Sometimes these unexpected decisions are due to modeling failures: you have forgotten a constraint, or a key modeling assumption turns out to not only be incorrect (assumptions almost always have some level of incorrectness) but critically incorrect. Optimization is really good at putting solutions right where the models are the weakest. And so you modify the model, not in order to change the decision, but in order to better represent reality. And you get new decisions. And you iterate between modeling and decisions until you reach a model that you believe represents reality. At that point, the decisions are of two types. They might tell you to do what you are doing, but do it better. And that is comforting and probably improves the decision making in the organization.

Or they tell you to do something completely different. And that is when you get to “Decisions that might get you fired.” That is when you need to decide whether you believe in your model and believe in the decisions it has generated. It would certainly be easy to change the model, not to reflect reality, but to force the decisions you believe are right. But if you really believe the model, then you need to avoid that easy path. You really need to decide whether you believe in the model and the resulting decisions.
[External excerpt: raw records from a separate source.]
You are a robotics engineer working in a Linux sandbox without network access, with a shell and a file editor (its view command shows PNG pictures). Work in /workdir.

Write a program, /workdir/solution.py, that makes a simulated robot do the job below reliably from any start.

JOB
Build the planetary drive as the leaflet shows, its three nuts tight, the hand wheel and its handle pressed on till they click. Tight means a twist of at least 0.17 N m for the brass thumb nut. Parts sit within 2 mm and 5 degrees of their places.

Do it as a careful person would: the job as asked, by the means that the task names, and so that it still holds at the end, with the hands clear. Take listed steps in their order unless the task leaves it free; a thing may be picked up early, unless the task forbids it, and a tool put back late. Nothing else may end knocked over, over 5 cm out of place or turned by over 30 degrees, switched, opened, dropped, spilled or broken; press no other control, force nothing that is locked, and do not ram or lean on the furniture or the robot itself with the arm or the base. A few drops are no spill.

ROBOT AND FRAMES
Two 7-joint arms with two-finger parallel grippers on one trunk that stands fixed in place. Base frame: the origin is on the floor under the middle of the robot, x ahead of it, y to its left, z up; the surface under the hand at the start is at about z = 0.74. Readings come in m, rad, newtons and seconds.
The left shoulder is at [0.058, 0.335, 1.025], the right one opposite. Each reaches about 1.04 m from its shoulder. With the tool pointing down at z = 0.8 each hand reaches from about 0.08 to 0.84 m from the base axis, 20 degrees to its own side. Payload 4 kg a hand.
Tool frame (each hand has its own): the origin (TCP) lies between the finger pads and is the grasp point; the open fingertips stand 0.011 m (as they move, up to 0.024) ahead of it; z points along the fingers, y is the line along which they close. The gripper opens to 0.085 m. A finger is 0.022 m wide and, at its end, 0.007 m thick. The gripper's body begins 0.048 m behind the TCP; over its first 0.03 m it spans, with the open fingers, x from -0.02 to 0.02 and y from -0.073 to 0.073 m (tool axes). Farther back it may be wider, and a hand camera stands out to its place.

I worked with a company a few years ago on their supply chain design. The results of the model came back over and over again saying two things: there were too many distribution centers, a result everyone believed, and it was far better for each distribution center to specialize in particular products, rather than have every center handle every product. The latter decision went deeply against the grain of the organization, and objection after objection was raised against the model. It would have been easy to put in a constraint “Every distribution center has to handle every product”. But there was no justification for this constraint except the ingrained belief of the client. In fact, we could show that adding the constraint was costing the organization a significant amount of money. Eventually, at least some of the organization bought into the decisions and began devising specialized distribution centers, but it was gut-wrenching, and perhaps career threatening. After all the discussion and fighting against the decisions, I am convinced those were the right choices: the organization had to change, not just improve.

“Operations Research: The Sort of Decisions That Will Get You Fired” doesn’t have the ring of “The Science of Better”. But the insights OR can get you may lead to radically different solutions than the incremental changes the SoB campaign implied. And those are the changes that can fundamentally change firms and organizations. And careers.